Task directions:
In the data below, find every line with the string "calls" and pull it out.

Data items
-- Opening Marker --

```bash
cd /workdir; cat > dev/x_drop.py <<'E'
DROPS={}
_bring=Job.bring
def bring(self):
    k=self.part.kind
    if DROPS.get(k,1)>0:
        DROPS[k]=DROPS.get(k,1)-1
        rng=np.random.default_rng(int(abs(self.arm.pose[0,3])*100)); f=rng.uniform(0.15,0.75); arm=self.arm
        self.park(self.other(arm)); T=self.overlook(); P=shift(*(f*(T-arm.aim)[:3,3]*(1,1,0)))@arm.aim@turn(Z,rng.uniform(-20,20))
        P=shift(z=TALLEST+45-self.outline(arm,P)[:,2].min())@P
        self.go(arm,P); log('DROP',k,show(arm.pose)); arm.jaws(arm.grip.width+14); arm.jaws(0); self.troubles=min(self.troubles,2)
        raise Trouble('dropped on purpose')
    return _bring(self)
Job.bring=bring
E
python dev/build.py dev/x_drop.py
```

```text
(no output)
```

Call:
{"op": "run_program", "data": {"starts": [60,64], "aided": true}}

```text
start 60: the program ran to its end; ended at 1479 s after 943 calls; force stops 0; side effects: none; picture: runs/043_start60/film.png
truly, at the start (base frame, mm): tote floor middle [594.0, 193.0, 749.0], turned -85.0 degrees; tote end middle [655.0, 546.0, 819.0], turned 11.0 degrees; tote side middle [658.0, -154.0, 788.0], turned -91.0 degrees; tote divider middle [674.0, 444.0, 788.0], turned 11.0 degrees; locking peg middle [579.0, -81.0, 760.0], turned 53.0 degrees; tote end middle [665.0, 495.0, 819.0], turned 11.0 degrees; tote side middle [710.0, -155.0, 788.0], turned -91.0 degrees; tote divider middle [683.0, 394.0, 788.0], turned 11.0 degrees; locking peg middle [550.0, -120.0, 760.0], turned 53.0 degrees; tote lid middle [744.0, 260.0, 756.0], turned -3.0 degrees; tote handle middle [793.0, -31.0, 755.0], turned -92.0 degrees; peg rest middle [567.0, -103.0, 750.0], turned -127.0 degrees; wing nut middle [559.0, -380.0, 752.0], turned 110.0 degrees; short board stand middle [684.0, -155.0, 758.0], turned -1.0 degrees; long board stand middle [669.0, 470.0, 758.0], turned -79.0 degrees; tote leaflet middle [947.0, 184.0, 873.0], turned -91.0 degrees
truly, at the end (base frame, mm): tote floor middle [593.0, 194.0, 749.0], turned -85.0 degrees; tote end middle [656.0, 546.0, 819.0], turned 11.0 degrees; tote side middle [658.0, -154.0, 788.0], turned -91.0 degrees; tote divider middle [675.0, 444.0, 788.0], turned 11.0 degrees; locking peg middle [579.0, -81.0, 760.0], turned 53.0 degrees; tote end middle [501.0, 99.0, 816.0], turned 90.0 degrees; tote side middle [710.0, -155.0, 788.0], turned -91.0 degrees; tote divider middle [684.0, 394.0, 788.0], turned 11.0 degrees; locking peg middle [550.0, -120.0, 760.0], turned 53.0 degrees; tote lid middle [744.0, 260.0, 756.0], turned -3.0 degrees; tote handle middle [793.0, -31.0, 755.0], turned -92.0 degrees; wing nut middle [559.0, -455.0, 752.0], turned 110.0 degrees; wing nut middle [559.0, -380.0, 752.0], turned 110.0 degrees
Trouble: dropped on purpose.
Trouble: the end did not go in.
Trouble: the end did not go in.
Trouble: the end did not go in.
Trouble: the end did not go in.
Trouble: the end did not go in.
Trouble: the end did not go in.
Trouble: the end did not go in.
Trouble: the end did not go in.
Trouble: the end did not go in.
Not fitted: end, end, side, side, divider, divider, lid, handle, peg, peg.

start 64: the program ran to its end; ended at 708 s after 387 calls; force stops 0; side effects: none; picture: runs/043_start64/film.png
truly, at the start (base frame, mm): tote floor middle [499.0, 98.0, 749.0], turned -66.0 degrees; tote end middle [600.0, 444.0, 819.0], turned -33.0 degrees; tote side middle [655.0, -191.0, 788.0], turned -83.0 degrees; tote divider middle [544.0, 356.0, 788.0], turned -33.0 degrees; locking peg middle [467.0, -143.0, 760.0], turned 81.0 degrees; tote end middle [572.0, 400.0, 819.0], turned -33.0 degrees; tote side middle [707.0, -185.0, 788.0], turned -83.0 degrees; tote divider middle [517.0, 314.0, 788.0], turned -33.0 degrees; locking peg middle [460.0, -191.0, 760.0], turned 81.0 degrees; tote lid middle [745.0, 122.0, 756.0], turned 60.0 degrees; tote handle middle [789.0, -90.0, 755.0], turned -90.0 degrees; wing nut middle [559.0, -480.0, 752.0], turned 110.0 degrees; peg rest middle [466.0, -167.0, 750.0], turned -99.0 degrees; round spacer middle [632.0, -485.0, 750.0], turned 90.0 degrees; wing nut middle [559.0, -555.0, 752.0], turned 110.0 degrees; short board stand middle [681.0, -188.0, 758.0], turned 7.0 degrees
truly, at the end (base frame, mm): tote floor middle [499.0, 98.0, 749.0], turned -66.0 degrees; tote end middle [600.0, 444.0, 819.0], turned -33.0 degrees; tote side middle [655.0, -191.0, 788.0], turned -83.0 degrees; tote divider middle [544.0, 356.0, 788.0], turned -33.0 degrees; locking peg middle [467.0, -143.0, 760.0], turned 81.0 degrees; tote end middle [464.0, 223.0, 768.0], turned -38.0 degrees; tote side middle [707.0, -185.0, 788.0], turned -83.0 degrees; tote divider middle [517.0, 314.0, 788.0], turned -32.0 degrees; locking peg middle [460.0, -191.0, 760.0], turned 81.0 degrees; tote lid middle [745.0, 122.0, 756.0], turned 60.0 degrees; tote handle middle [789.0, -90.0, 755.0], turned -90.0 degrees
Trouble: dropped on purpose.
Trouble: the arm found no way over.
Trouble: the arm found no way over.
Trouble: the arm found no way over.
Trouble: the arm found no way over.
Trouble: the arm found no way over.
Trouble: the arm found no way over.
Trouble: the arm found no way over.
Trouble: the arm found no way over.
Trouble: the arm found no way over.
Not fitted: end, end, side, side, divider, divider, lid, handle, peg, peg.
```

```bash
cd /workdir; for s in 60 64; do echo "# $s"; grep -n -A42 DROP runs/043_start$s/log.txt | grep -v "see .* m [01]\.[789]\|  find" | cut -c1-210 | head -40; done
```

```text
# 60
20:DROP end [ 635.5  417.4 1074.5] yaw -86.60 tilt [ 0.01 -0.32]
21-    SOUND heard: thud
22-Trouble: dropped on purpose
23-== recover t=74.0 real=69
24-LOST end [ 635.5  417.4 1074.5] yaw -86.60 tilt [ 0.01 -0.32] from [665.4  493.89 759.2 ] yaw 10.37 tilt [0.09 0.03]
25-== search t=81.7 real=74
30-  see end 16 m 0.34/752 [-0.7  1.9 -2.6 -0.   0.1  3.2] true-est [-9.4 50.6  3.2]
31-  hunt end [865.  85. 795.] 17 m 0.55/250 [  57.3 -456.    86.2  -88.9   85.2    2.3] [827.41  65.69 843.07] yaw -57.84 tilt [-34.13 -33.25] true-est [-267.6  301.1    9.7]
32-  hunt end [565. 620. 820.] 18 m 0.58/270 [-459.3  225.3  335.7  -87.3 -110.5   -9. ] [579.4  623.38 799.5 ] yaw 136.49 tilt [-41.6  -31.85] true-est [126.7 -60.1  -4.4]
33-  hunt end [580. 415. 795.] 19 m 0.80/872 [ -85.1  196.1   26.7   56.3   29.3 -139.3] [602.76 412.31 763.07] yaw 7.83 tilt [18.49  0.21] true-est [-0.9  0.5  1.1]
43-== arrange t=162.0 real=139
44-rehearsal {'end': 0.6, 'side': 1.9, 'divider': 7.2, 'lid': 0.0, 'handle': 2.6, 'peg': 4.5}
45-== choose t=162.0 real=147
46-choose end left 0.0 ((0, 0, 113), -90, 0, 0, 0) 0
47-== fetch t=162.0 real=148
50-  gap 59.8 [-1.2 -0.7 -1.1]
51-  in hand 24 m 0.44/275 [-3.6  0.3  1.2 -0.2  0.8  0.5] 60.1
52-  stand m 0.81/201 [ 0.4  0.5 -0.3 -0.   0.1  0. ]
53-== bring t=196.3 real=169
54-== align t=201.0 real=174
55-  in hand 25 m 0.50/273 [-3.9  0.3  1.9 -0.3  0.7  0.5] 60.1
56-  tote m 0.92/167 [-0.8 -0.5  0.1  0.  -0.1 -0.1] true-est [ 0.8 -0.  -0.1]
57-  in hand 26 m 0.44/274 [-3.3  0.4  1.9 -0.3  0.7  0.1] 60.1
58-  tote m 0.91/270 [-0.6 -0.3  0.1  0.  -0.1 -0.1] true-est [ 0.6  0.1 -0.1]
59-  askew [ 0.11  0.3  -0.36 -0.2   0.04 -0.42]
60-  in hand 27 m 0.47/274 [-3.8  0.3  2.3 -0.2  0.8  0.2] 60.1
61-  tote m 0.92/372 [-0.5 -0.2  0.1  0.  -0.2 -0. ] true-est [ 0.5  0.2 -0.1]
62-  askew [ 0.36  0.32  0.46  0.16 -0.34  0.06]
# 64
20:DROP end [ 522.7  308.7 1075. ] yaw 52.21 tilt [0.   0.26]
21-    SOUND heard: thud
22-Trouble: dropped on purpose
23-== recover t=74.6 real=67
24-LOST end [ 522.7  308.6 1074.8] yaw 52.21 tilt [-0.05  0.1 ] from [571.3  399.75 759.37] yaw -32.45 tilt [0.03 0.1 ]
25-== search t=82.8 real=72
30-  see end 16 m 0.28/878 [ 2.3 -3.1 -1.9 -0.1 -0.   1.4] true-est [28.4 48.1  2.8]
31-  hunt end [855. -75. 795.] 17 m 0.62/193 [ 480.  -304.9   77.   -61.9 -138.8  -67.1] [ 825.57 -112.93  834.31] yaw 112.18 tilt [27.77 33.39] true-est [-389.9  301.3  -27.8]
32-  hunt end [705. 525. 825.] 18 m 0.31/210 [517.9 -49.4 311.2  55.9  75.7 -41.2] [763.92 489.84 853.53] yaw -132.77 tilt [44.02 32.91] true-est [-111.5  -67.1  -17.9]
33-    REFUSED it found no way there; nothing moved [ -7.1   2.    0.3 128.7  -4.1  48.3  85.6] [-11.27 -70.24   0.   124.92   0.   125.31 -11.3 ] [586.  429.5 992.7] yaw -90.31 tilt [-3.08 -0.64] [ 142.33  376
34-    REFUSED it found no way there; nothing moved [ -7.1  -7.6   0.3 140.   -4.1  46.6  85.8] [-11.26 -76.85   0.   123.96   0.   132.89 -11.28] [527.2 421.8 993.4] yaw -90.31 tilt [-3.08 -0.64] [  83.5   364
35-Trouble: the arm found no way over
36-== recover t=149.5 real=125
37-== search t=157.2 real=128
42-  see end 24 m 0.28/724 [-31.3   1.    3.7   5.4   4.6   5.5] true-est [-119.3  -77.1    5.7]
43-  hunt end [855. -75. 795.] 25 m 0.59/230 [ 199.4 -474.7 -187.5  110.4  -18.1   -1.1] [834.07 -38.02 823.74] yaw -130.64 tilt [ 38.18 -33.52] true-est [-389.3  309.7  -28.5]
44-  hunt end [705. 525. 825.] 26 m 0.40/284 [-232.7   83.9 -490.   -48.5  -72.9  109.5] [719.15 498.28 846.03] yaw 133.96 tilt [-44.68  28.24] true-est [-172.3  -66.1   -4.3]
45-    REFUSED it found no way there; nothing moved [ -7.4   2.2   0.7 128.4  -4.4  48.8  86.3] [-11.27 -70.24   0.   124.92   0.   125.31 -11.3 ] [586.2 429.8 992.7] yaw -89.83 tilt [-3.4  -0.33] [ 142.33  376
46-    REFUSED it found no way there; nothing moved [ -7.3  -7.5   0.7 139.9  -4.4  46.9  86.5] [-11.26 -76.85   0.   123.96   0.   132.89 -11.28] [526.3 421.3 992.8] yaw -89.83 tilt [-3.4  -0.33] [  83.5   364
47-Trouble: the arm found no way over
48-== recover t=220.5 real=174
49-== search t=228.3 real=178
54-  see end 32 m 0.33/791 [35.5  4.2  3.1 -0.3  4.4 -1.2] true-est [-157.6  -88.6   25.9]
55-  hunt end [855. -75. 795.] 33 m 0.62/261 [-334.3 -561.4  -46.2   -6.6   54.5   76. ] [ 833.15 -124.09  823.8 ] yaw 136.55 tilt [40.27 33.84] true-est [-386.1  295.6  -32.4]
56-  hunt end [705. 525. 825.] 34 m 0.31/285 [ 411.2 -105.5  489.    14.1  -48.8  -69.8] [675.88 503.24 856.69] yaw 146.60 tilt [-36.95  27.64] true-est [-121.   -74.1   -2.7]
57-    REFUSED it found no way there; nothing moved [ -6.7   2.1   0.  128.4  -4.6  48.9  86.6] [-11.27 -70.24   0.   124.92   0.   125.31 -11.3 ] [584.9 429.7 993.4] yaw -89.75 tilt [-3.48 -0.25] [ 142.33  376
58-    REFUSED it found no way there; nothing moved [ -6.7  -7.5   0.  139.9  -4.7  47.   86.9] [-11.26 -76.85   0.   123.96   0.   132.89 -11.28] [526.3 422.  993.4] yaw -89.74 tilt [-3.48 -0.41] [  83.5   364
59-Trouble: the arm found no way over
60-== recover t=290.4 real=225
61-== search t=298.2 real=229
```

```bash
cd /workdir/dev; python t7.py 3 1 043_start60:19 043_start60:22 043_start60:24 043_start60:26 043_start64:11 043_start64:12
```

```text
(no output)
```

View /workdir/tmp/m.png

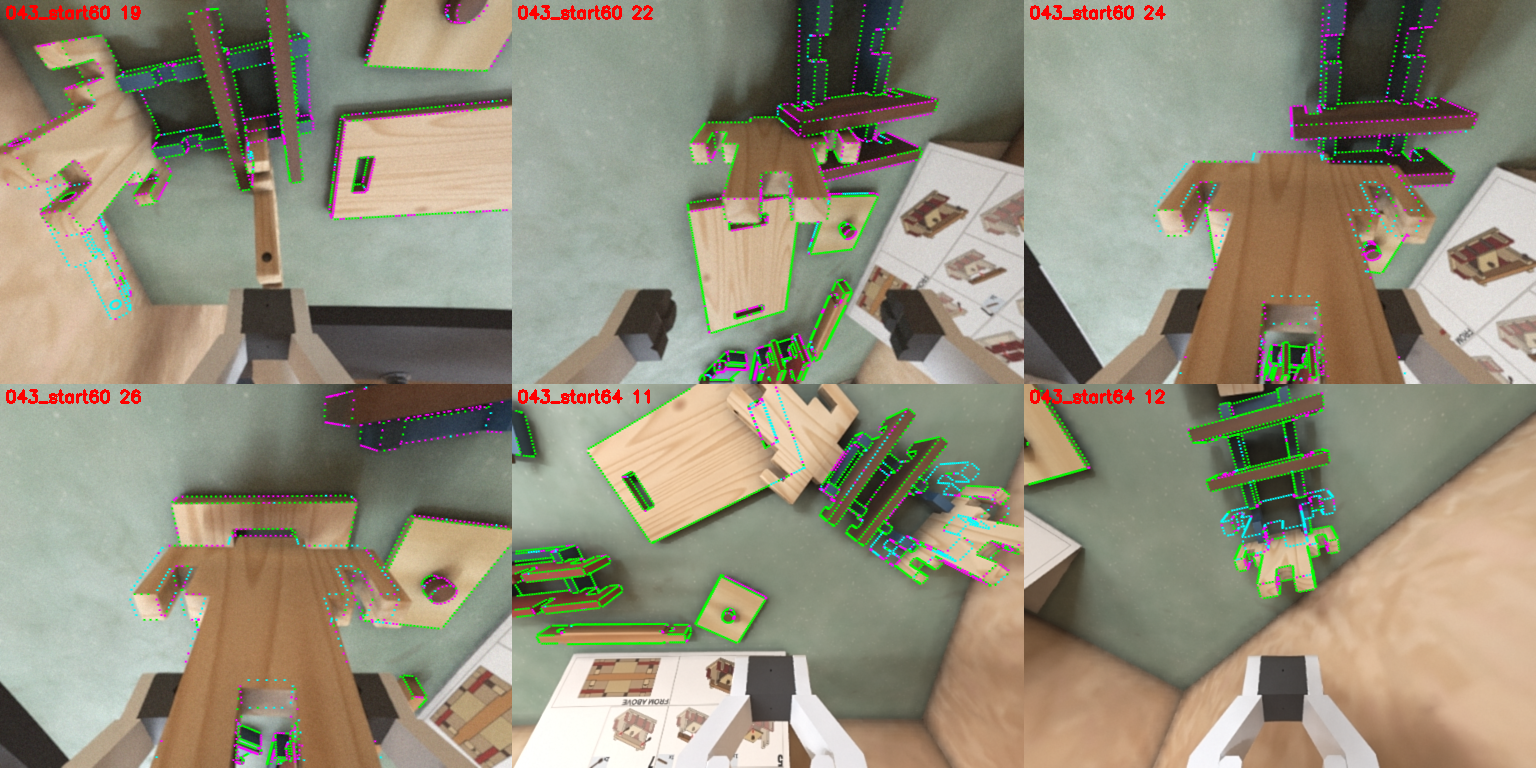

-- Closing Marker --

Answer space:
start 60: the program ran to its end; ended at 1479 s after 943 calls; force stops 0; side effects: none; picture: runs/043_start60/film.png
start 64: the program ran to its end; ended at 708 s after 387 calls; force stops 0; side effects: none; picture: runs/043_start64/film.png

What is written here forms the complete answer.